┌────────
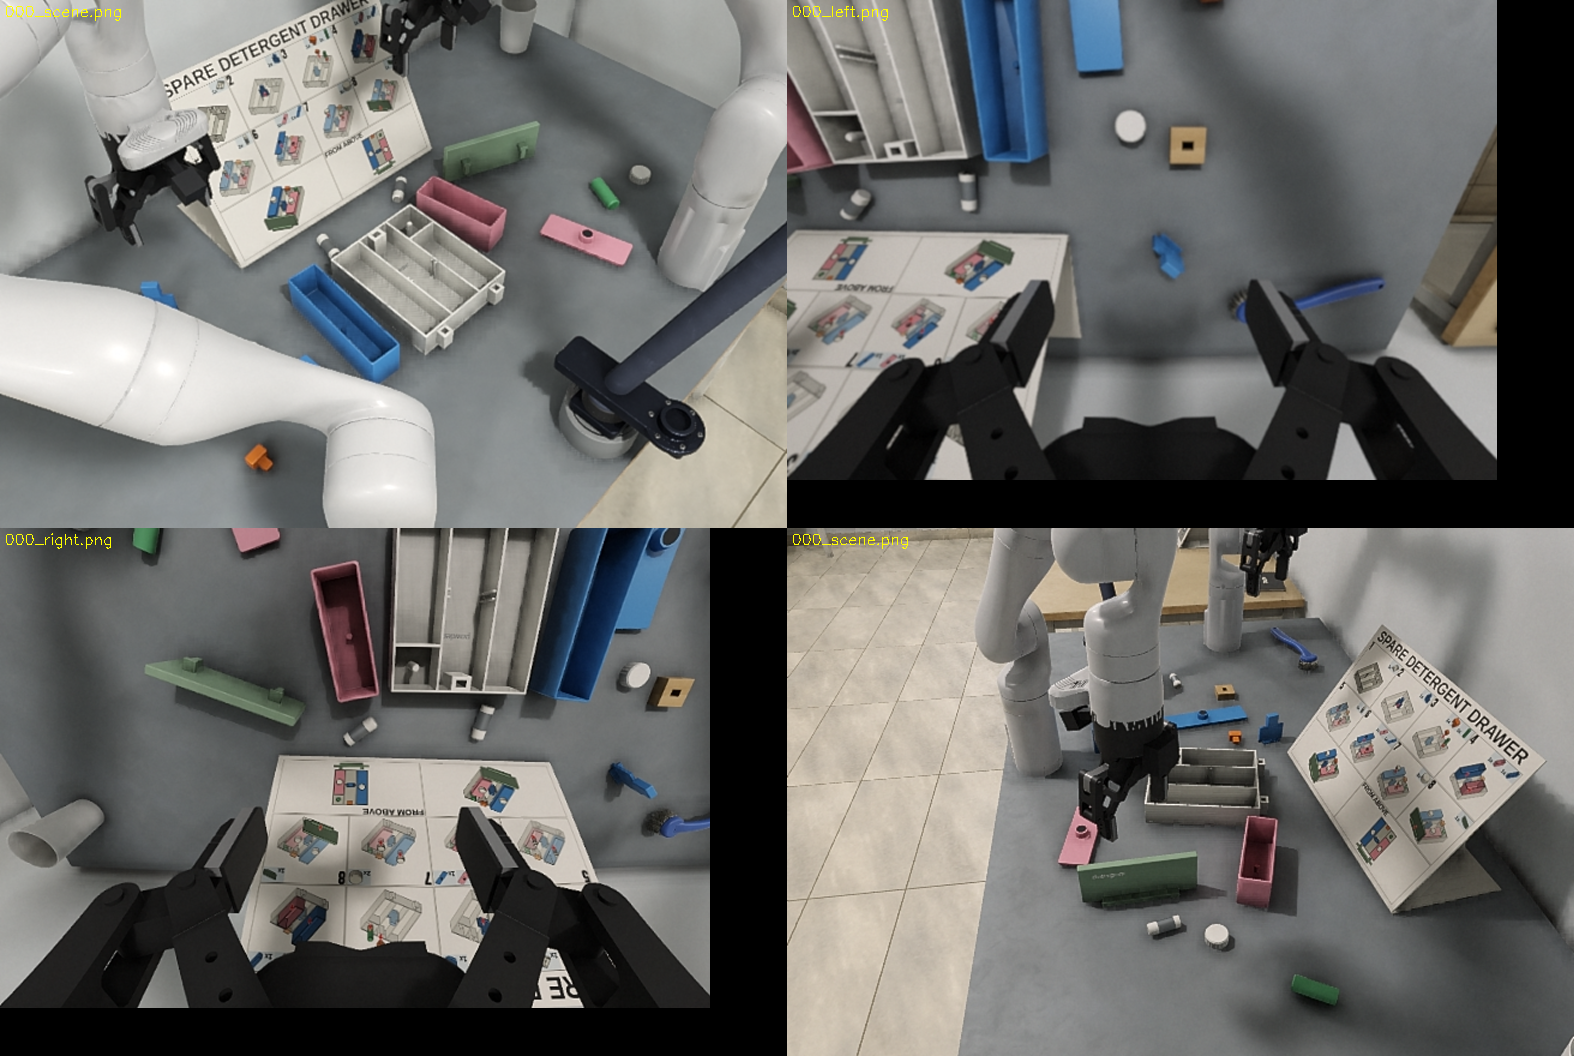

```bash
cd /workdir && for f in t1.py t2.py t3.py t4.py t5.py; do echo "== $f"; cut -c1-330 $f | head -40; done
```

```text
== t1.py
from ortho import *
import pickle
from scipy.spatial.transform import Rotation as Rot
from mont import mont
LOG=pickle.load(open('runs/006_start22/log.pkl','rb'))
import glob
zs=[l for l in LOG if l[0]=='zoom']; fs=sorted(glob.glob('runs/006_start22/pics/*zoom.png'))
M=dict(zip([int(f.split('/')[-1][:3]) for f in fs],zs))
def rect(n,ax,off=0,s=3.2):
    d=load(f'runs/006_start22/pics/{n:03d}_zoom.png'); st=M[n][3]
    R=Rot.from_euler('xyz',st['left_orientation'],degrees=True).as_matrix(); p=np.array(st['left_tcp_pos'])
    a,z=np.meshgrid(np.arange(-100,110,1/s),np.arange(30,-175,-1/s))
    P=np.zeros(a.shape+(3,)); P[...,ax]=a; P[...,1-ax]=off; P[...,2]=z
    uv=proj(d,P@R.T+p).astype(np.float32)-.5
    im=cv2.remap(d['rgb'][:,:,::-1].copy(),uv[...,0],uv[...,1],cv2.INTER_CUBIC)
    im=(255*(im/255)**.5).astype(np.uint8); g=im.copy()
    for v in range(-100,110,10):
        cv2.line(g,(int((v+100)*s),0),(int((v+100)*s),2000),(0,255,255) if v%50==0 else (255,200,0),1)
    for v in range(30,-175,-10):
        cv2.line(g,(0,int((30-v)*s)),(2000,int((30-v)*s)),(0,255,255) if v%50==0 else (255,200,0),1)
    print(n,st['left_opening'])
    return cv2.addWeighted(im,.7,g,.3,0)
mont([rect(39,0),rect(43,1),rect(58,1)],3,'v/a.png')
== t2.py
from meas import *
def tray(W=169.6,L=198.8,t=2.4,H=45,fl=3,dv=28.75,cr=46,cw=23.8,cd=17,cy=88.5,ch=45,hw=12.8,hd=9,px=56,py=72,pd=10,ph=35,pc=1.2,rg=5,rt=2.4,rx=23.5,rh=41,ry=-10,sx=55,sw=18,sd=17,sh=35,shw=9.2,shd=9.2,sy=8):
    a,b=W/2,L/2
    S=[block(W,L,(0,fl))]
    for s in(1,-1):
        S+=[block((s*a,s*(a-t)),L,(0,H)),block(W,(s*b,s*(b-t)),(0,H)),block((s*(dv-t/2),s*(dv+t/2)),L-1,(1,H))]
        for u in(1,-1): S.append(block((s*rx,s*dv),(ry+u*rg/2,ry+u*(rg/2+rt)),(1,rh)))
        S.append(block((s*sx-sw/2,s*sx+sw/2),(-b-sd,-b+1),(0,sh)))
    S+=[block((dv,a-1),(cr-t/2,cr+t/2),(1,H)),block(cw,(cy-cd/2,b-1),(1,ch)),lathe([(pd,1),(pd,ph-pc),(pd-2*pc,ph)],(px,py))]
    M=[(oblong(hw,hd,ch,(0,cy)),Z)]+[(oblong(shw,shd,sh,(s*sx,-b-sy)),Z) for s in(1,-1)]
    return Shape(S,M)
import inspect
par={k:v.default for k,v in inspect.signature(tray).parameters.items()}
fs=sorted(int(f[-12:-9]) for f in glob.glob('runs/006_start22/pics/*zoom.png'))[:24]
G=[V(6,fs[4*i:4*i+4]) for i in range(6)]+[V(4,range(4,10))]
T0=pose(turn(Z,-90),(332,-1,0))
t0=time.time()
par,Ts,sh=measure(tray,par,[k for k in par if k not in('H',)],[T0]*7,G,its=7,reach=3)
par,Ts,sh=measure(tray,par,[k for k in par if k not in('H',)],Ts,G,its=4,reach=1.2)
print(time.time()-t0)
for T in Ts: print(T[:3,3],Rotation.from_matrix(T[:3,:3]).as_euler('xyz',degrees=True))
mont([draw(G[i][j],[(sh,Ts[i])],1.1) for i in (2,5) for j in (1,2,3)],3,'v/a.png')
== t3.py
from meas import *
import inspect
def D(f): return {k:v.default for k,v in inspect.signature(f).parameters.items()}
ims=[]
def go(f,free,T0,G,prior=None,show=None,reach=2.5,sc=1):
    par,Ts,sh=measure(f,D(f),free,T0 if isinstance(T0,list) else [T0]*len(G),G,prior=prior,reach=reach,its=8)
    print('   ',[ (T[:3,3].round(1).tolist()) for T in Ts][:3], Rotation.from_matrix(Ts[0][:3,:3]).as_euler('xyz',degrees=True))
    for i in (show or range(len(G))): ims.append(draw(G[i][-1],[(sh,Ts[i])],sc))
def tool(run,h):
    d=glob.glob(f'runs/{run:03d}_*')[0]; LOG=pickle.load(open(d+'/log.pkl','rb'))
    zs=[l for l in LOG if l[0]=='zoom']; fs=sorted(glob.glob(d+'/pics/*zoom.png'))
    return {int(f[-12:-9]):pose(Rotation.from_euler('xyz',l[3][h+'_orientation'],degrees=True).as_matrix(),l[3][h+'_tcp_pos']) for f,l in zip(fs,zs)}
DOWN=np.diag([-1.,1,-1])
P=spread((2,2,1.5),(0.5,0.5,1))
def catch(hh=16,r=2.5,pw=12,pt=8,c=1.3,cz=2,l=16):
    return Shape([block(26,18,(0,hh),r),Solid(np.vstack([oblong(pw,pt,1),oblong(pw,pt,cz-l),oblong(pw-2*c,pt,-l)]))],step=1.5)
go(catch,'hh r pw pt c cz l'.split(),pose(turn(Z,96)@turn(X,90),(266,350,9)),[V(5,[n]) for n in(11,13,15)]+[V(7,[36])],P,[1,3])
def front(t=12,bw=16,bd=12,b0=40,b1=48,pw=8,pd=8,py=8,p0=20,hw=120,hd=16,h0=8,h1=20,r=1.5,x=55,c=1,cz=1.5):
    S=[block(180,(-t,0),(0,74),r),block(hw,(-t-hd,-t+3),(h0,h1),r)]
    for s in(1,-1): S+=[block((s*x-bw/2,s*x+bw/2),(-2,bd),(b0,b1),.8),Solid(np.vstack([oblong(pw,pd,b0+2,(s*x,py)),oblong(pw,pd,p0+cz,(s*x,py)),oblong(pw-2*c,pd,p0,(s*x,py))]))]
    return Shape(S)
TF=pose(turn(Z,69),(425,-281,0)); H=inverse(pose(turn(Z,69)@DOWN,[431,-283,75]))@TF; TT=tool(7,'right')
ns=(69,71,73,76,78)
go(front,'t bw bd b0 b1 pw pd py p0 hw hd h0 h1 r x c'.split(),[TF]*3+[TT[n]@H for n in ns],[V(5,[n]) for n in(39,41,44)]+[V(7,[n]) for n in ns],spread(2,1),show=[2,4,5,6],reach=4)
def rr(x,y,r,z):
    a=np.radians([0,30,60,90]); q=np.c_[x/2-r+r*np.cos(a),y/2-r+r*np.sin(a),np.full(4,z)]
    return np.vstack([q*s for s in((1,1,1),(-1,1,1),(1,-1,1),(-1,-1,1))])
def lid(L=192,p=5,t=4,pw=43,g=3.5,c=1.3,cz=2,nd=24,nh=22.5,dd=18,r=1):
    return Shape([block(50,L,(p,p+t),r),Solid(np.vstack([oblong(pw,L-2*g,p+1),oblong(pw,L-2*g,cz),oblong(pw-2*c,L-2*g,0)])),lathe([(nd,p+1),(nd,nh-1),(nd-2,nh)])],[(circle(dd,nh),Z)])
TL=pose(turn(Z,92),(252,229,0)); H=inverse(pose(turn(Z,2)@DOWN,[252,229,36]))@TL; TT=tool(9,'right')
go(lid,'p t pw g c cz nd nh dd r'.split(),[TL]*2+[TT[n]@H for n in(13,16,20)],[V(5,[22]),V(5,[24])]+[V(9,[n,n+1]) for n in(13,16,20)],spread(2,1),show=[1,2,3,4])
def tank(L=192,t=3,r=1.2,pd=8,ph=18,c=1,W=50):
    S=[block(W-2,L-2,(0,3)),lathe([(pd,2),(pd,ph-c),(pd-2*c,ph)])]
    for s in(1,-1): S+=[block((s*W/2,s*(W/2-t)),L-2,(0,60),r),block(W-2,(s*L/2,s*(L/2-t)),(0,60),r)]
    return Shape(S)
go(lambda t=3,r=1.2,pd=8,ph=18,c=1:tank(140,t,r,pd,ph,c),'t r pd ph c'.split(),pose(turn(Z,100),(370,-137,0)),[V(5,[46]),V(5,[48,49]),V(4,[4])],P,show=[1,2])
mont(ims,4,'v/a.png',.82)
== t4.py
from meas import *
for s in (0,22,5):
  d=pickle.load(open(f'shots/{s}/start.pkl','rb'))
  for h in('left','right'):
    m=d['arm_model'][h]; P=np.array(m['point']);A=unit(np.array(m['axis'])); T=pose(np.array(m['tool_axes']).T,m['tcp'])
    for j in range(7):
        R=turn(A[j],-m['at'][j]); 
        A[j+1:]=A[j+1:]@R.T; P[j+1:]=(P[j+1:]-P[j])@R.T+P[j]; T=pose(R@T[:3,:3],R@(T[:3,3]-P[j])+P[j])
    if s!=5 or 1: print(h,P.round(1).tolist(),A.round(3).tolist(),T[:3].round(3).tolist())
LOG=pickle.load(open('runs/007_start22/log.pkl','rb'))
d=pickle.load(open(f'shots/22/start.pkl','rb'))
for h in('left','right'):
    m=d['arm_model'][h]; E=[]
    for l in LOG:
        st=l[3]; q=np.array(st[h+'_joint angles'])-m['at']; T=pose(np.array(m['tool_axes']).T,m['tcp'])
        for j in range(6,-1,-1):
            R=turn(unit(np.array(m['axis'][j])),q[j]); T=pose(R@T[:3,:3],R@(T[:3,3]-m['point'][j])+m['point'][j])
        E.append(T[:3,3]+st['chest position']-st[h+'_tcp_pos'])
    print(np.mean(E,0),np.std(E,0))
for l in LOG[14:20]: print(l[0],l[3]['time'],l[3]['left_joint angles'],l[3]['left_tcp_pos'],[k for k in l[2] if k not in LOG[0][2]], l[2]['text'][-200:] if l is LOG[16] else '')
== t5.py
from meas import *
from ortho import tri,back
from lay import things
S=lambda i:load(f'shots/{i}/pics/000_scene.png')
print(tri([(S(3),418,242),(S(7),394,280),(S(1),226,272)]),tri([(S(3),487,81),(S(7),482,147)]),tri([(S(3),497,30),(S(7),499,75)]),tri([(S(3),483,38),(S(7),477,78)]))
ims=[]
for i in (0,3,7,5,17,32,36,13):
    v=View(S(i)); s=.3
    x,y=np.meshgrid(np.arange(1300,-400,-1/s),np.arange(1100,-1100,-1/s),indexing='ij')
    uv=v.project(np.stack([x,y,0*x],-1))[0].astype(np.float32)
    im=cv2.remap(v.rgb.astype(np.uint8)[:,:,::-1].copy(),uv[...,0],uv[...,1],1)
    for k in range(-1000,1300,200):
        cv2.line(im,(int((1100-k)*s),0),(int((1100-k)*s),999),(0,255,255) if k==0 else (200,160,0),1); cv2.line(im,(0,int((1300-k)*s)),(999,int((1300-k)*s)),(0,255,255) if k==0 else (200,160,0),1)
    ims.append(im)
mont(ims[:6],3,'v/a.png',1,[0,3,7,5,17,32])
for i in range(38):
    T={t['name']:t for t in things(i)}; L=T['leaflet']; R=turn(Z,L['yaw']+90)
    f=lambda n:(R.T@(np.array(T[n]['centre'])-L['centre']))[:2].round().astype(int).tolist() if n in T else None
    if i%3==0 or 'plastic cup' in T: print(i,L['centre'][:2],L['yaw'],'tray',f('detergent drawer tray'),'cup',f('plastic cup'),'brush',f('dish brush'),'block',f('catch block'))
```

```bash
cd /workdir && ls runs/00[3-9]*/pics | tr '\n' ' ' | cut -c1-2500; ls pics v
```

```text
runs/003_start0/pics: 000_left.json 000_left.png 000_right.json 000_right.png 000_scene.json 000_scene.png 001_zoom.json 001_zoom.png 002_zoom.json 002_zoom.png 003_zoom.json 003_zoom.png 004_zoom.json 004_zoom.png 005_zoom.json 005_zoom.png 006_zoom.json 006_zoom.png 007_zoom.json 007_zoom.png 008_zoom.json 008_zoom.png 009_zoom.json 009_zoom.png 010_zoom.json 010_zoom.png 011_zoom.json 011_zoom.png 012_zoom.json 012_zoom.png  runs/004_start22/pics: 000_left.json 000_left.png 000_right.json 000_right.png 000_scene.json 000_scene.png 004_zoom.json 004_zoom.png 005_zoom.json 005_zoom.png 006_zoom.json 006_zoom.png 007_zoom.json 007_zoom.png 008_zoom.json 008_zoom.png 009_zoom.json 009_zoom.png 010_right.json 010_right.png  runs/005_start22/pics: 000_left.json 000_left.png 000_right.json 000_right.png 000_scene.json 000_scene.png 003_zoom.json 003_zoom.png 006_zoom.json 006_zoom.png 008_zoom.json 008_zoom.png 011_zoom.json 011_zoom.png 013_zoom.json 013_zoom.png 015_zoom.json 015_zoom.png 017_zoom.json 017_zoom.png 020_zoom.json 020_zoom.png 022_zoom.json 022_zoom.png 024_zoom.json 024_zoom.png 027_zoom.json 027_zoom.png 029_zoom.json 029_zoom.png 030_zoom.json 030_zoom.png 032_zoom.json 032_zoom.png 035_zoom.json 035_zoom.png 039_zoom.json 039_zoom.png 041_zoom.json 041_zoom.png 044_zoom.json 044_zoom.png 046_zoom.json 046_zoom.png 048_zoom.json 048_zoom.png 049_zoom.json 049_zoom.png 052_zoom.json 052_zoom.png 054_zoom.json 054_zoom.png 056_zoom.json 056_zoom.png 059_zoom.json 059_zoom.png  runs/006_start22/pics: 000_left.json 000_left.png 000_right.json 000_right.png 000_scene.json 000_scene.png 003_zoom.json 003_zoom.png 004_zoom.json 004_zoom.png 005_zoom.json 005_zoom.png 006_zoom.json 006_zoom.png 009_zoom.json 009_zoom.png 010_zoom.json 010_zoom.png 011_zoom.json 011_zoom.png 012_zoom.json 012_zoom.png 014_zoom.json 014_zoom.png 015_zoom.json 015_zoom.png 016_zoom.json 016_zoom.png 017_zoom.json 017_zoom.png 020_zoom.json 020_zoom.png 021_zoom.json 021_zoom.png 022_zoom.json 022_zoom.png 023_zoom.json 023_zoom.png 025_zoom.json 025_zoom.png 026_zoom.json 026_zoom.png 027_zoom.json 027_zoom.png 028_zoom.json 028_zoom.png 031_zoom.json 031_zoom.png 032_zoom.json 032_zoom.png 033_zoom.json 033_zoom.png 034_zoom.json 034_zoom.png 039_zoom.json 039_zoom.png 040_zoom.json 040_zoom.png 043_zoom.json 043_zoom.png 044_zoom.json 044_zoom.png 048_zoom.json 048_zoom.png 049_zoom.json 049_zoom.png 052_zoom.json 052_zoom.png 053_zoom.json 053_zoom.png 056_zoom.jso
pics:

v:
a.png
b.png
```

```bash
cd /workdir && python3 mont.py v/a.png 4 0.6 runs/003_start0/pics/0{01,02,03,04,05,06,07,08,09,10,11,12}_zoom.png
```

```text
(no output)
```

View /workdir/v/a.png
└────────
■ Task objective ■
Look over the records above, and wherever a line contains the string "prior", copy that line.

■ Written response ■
def go(f,free,T0,G,prior=None,show=None,reach=2.5,sc=1):
    par,Ts,sh=measure(f,D(f),free,T0 if isinstance(T0,list) else [T0]*len(G),G,prior=prior,reach=reach,its=8)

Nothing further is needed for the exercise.